Song by Sia

from the album Fifty Shades Darker: Original Motion Picture Soundtrack
- Released: 10 February 2017
- Studio: Magical Thinking Studios (London); Hill House Studios; Village Studios;
- Length: 4:12
- Label: Republic; Monkey Puzzle;
- Songwriter(s): Sia Furler; Chris Braide;
- Producer(s): Chris Braide; Oliver Kraus;

= Helium (Sia song) =

2018 single by Sia

"Helium" is a song recorded by Australian singer-songwriter Sia for the Fifty Shades Darker soundtrack. The soundtrack was released in support of the 2017 film Fifty Shades Darker, an adaptation of the novel of the same name from the Fifty Shades trilogy. Sia wrote the song with frequent collaborator Chris Braide; Braide produced the song with Oliver Kraus.
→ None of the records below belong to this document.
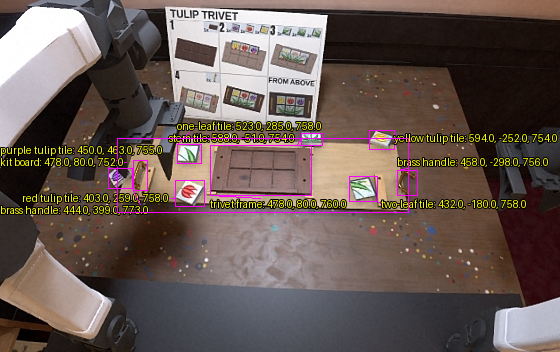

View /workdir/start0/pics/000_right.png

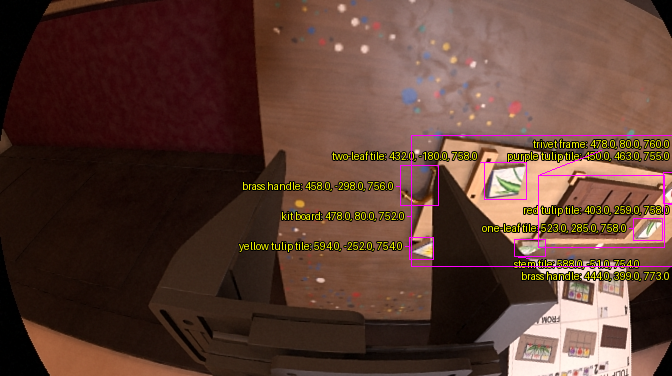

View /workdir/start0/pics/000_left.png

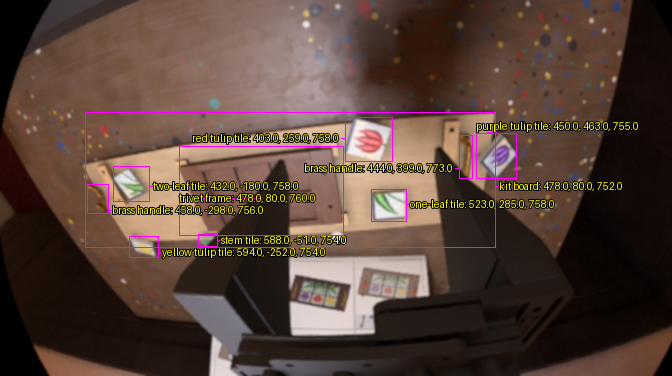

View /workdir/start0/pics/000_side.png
A remix of the song with David Guetta and Afrojack was released as a standalone single on 25 January 2018.

==Track listing==
Digital download – album track
1. "Helium" – 4:12

Digital download – remix
1. "Helium" (Sia vs. David Guetta and Afrojack) – 3:57

==Personnel==
Adapted from Tidal.

- Chris Braide – composer, producer
- Brad Haehnel – mixer
- Oliver Kraus – producer
- Sia – composer

==Charts==

Album version
| Chart (2017) | Peak position |
|---|---|
| Austria (Ö3 Austria Top 40) | 21 |
| Belgium (Ultratop 50 Flanders) | 29 |
| Belgium (Ultratip Bubbling Under Wallonia) | 16 |
| France (SNEP) | 10 |
| Germany (GfK) | 30 |
| Norway (VG-lista) | 15 |
| Spain (PROMUSICAE) | 22 |
| Switzerland (Schweizer Hitparade) | 19 |
| US Billboard Hot 100 | 71 |

Remix version
| Chart (2018) | Peak position |
|---|---|
| Australia (ARIA) | 88 |
| Austria (Ö3 Austria Top 40) | 64 |
| New Zealand Heatseekers (RMNZ) | 6 |
| Sweden (Sverigetopplistan) | 61 |
| Switzerland (Schweizer Hitparade) | 43 |

==Certifications==

Certifications for "Helium"
| Region | Certification | Certified units/sales |
| Denmark (IFPI Danmark) | Gold | 45,000^{‡} |
| Italy (FIMI) | Gold | 25,000^{‡} |
| New Zealand (RMNZ) | Gold | 15,000^{‡} |
| Poland (ZPAV) | Gold | 25,000^{‡} |
| Portugal (AFP) | Gold | 5,000^{‡} |
| Spain (PROMUSICAE) | Gold | 30,000^{‡} |
| United Kingdom (BPI) | Gold | 400,000^{‡} |
^{‡} Sales+streaming figures based on certification alone.